Durability - while the duration of harm for a rail franchise would normally be expected to be over the whole duration of the Franchise (that is, six to eight years) a closer examination of the facts reveals that this is not necessarily the case. Firstly, as far as the London Victoria to Denmark Hill and the London Victoria to Peckham Rye flows are concerned, the Franchise will cease to operate these flows by May 2012 as part of the Thameslink redevelopment programme so the overlap will cease to exist. In addition, the London Midlands franchise will be retendered in six years and the Southeastern franchise in five years, so South Central overlaps with these franchises may cease to exist at that point. In addition, bus entry on routes where Govia would be able to charge higher prices due to lack of competition may be possible within the short term. The OFT therefore notes that the duration of harm could well vary for different flows and while in some cases duration of harm may point against exercising the discretion, in others, duration of harm will be limited, which may support the exercise of the 'de minimis' discretion.

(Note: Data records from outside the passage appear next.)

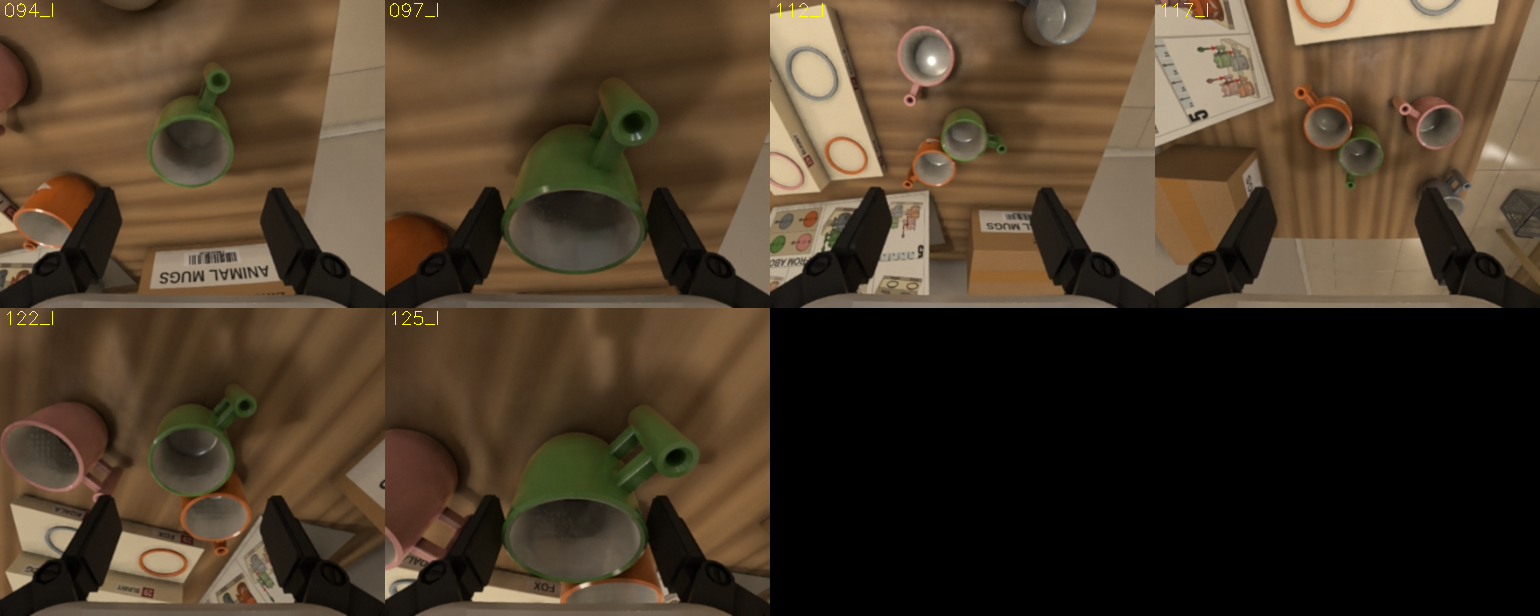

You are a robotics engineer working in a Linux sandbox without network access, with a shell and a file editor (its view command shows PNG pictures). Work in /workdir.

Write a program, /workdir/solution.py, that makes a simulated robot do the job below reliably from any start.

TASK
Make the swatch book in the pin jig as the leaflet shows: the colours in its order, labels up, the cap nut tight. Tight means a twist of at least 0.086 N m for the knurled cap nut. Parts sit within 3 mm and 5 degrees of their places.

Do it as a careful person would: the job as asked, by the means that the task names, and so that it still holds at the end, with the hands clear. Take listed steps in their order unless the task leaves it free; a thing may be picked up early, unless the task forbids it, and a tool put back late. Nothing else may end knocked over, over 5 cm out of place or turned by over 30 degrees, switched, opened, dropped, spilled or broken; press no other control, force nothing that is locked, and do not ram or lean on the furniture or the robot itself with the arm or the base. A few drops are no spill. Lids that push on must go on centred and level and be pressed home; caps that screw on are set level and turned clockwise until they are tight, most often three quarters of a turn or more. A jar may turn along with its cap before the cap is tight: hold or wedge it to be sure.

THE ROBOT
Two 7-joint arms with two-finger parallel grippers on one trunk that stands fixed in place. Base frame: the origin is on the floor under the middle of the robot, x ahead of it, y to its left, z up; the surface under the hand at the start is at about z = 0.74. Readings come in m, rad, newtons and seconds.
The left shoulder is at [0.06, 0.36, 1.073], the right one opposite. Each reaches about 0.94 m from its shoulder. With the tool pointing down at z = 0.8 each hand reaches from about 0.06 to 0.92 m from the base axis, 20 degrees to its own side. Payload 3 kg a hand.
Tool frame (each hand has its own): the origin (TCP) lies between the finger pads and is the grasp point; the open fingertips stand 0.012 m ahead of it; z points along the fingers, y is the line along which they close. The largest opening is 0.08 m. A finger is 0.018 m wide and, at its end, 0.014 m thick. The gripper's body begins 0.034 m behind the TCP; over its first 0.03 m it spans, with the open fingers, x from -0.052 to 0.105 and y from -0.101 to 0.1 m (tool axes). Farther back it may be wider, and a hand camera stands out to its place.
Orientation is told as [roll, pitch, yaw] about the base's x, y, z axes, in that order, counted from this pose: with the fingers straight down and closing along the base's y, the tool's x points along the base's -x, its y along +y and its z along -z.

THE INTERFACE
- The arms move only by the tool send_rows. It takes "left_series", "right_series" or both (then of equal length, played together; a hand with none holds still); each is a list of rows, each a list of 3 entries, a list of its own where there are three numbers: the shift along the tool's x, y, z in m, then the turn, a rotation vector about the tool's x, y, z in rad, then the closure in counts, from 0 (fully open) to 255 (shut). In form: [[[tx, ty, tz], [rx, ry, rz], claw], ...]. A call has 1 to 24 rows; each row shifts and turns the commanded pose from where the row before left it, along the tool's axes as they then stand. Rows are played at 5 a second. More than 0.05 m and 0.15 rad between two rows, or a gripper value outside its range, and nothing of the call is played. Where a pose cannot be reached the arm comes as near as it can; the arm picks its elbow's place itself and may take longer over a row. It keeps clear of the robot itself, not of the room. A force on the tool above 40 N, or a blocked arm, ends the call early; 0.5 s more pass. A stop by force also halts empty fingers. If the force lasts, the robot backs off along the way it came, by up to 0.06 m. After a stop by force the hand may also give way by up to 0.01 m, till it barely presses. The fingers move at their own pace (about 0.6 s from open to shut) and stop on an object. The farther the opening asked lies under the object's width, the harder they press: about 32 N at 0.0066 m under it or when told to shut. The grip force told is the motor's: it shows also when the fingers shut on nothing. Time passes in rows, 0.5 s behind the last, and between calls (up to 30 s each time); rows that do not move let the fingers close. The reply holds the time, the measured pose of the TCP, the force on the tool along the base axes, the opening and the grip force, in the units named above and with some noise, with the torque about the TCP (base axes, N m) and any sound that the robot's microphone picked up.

Transaction rationale and value of deterrence - part of the purpose of any credible merger regime is not only to prohibit a certain class of anticompetitive mergers but to deter like transactions from being contemplated or pursued. In considering the rationale for acquiring the Franchise, the OFT discounted the notion that the acquisition of market power as a result of the problematic overlaps formed a part of Govia's rationale for its winning bid. The expected annual turnover of the Franchise clearly lies in the profit potential of operating the Franchise on an efficient fixed-term basis subject to various regulatory requirements and not in the exploitation of any lost competition on any one flow. In this context, the OFT believes that this case is particularly amenable to the application of the 'de minimis' exception because such a finding would not undermine deterrence by incentivising a similar acquisition whose motive is market power by merger.
Conclusion - overall, given the above, the OFT considers that the total impact of the merger on consumer welfare is likely to be limited, and that the costs associated with a Competition Commission inquiry are disproportionate to the prospect of benefits from such action. Accordingly, given that the OFT does not consider that undertakings in lieu are, in principle, clearly available, and taking into account all the relevant facts specific to rail franchise awards and this award in particular, the OFT exercises its discretion not to refer because the markets are of insufficient importance to warrant a reference.
DECISION
This merger will therefore not be referred to the Competition Commission pursuant to section 22(2)(a) of the Act.